With a combined $142 million invested, Tanium is now Andreessen’s largest single investment.

Asa Mathat

Security and systems management startup Tanium said today that it has landed a $52 million investment from venture capital firm Andresseen Horowitz.

The deal, led by Andreessen partner and former Microsoft executive Steven Sinofksy, brings the VC firm’s total investment in Tanium to a combined $142 million. That makes it the firm’s largest single position, larger even than its $100 million investment in GitHub in 2012. It’s also Tanium’s only outside investor.

Sources familiar with the terms of the deal tell Re/code that the investment values Tanium at $1.75 billion. That’s up from $900 million when Tanium raised $90 million from Andreessen last year.

So what does Tanium do that makes it so valuable? It’s a combination of IT security and management of large-scale corporate IT environments. It is software that can quickly — and by quickly I mean within seconds — scan and map out all the machines and devices running on a corporate network — not just PCs and servers, but also virtual machines running on those servers and embedded devices like printers. IT managers like to call these “endpoints.”

Once it maps all these endpoints, it can find out what software is running on each of them and determine quickly whether it’s in need of patching or updating. One of the biggest jobs in securing a network from attacks by hackers is making sure that every one of these endpoints has been patched with the latest software fixes.

Tanium co-founder and CTO Orion Hindawi said it’s not uncommon for a company with 100,000 computers to have a backlog of 250,000 software patches to install. “Every company has a patch management system, but they never work very well. And each of those patches fixes a known security vulnerability,” he said. “It creates a situation where you’re guaranteed to be fighting fires all the time.”

He knows a thing or two about these patch management systems. His first company was one of them: BigFix was a software firm that specialized in automating software updates for PCs and other systems. He started it in 1997 and by 2010 had sold it to IBM in a deal that was said at the time to be worth about $400 million. It’s now a product known as IBM Endpoint Manager.

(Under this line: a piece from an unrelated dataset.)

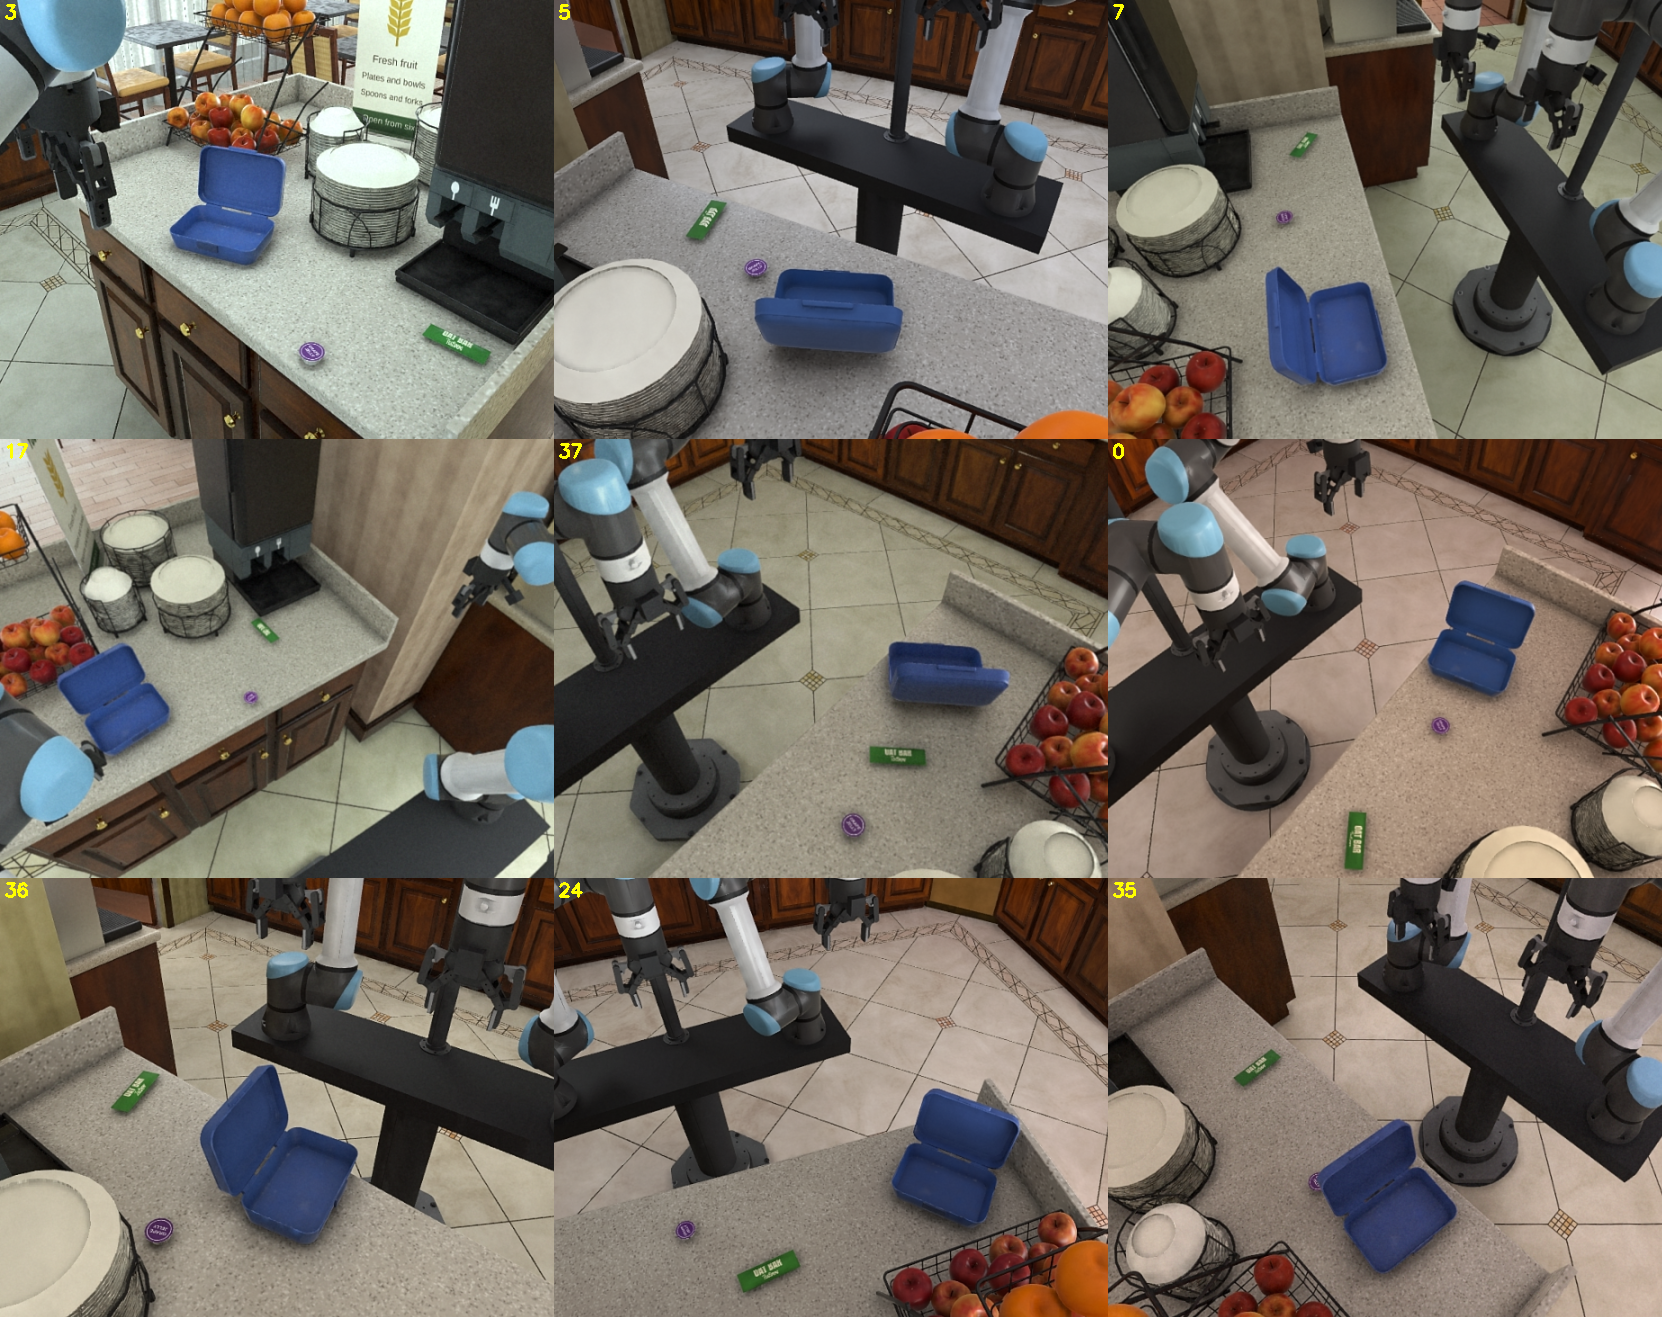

Sinofsky announced the deal in a blog post. He writes that once a security breach becomes known, the most important job in the hours and days that follow is to figure out how many systems are affected by the breach and shut them down so that the problem doesn’t spread and give attackers further access to a network, and the traditional tools used to do that aren’t up to snuff in an age of sophisticated attacks. “Systems management is now an integral part of incident detection and response,” he writes. “Conversely, security and protection require full knowledge and control of endpoints. Neither set of existing tools deployed in most environments is up to the task.

Hindawi says he has turned away investment offers from other firms, and also said he doesn’t actually need the money that Andreessen is bringing in the door. “We’ve been profitable since 2012,” he said. Tanium has already been deployed to some 10 million endpoints at large companies, and at several federal agencies including branches of the Defense Department. Some customers are using it to manage networks of hundreds of thousands of systems. “The reason we’re taking the money is not because we need to spend it today. We’ve grown bookings and billing and headcount by about four times in the last year.”

The money he said, will be used to spearhead international growth. Tanium has mostly done business inside the U.S. A few early salespeople have shown it to customers in Europe and Asia, and it was clear right away there was a lot of potential business. “What we’re seeing in countries like Japan is just obscene,” Hindawi said. “It would be negligent for us not to chase it.”